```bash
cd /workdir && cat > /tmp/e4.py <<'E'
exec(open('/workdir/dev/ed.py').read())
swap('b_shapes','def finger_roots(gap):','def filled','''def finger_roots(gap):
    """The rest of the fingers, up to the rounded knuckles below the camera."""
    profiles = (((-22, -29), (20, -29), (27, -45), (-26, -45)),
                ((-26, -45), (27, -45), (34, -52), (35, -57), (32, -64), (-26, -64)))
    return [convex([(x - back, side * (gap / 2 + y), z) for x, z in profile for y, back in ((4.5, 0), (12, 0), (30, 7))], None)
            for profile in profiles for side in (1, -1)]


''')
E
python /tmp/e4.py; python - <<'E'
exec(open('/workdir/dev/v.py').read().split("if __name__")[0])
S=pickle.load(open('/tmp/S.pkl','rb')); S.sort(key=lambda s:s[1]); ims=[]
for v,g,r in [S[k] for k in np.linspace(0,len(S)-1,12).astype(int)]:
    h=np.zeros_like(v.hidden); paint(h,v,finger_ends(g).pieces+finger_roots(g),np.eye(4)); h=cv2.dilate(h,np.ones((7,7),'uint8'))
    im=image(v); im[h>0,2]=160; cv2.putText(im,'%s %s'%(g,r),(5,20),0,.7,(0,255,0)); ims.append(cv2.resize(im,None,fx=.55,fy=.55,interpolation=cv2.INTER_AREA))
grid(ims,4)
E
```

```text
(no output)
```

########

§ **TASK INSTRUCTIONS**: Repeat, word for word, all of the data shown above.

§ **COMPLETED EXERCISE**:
```bash
cd /workdir && cat > /tmp/e4.py <<'E'
exec(open('/workdir/dev/ed.py').read())
swap('b_shapes','def finger_roots(gap):','def filled','''def finger_roots(gap):
    """The rest of the fingers, up to the rounded knuckles below the camera."""
    profiles = (((-22, -29), (20, -29), (27, -45), (-26, -45)),
                ((-26, -45), (27, -45), (34, -52), (35, -57), (32, -64), (-26, -64)))
    return [convex([(x - back, side * (gap / 2 + y), z) for x, z in profile for y, back in ((4.5, 0), (12, 0), (30, 7))], None)
            for profile in profiles for side in (1, -1)]


''')
E
python /tmp/e4.py; python - <<'E'
exec(open('/workdir/dev/v.py').read().split("if __name__")[0])
S=pickle.load(open('/tmp/S.pkl','rb')); S.sort(key=lambda s:s[1]); ims=[]
for v,g,r in [S[k] for k in np.linspace(0,len(S)-1,12).astype(int)]:
    h=np.zeros_like(v.hidden); paint(h,v,finger_ends(g).pieces+finger_roots(g),np.eye(4)); h=cv2.dilate(h,np.ones((7,7),'uint8'))
    im=image(v); im[h>0,2]=160; cv2.putText(im,'%s %s'%(g,r),(5,20),0,.7,(0,255,0)); ims.append(cv2.resize(im,None,fx=.55,fy=.55,interpolation=cv2.INTER_AREA))
grid(ims,4)
E
```

```text
(no output)
```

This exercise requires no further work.